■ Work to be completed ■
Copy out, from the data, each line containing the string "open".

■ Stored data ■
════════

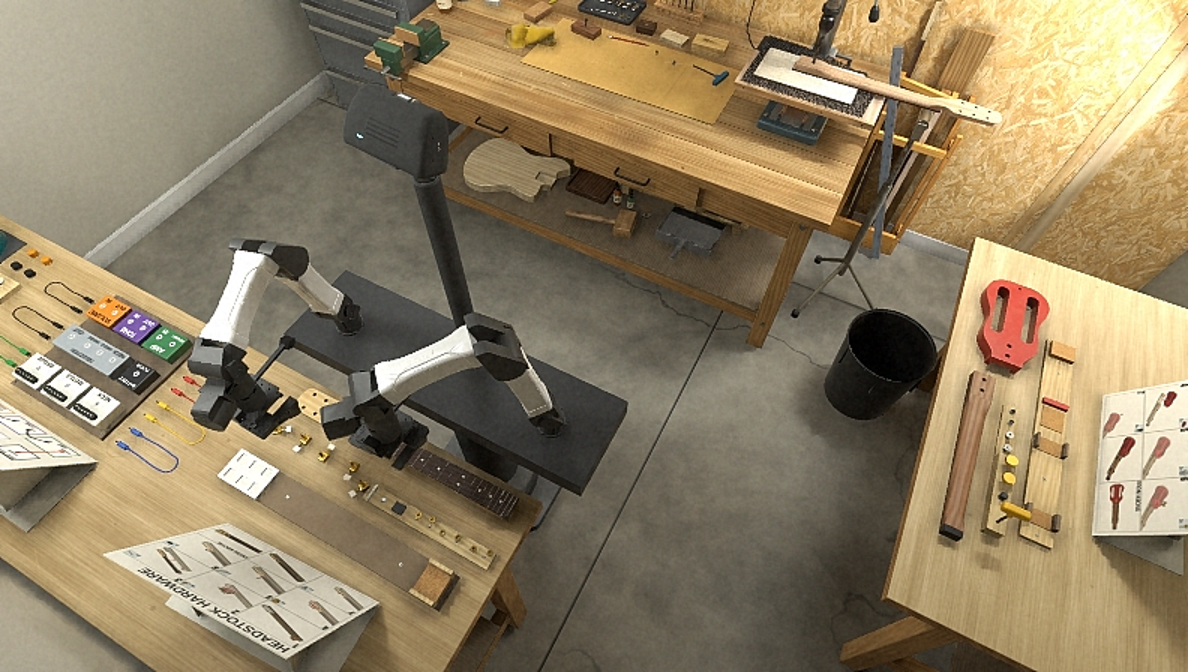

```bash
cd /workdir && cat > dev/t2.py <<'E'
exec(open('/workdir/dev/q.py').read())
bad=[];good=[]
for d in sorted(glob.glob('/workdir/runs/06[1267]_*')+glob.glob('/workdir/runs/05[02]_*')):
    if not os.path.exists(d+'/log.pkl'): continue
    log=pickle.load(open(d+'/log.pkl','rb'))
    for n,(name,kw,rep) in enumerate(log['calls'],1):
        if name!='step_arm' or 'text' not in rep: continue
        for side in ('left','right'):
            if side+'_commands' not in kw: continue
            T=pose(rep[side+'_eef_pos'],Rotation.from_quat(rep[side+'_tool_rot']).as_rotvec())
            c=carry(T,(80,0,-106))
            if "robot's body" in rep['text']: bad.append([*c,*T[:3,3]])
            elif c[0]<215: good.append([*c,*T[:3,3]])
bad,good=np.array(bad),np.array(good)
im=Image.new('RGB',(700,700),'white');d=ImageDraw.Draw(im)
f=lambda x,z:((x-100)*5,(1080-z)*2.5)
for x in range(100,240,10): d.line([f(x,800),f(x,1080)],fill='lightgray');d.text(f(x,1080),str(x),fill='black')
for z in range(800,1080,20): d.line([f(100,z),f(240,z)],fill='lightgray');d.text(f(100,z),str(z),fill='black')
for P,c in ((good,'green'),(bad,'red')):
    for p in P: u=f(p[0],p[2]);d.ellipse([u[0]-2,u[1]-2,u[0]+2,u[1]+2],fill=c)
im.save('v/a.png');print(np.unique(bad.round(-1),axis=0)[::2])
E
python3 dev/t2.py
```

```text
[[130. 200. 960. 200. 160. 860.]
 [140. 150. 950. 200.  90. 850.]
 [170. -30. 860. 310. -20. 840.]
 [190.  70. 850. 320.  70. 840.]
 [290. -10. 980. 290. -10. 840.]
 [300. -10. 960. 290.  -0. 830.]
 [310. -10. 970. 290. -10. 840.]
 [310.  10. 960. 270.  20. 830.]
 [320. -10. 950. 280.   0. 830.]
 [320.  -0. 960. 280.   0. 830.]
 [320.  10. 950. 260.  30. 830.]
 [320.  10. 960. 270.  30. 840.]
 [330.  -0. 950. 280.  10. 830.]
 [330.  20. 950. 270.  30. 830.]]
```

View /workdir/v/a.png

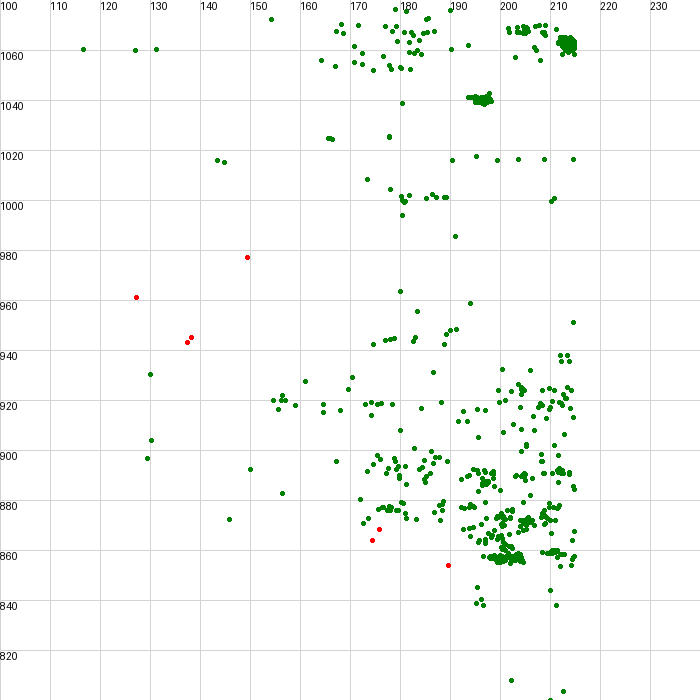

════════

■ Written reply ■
exec(open('/workdir/dev/q.py').read())
    log=pickle.load(open(d+'/log.pkl','rb'))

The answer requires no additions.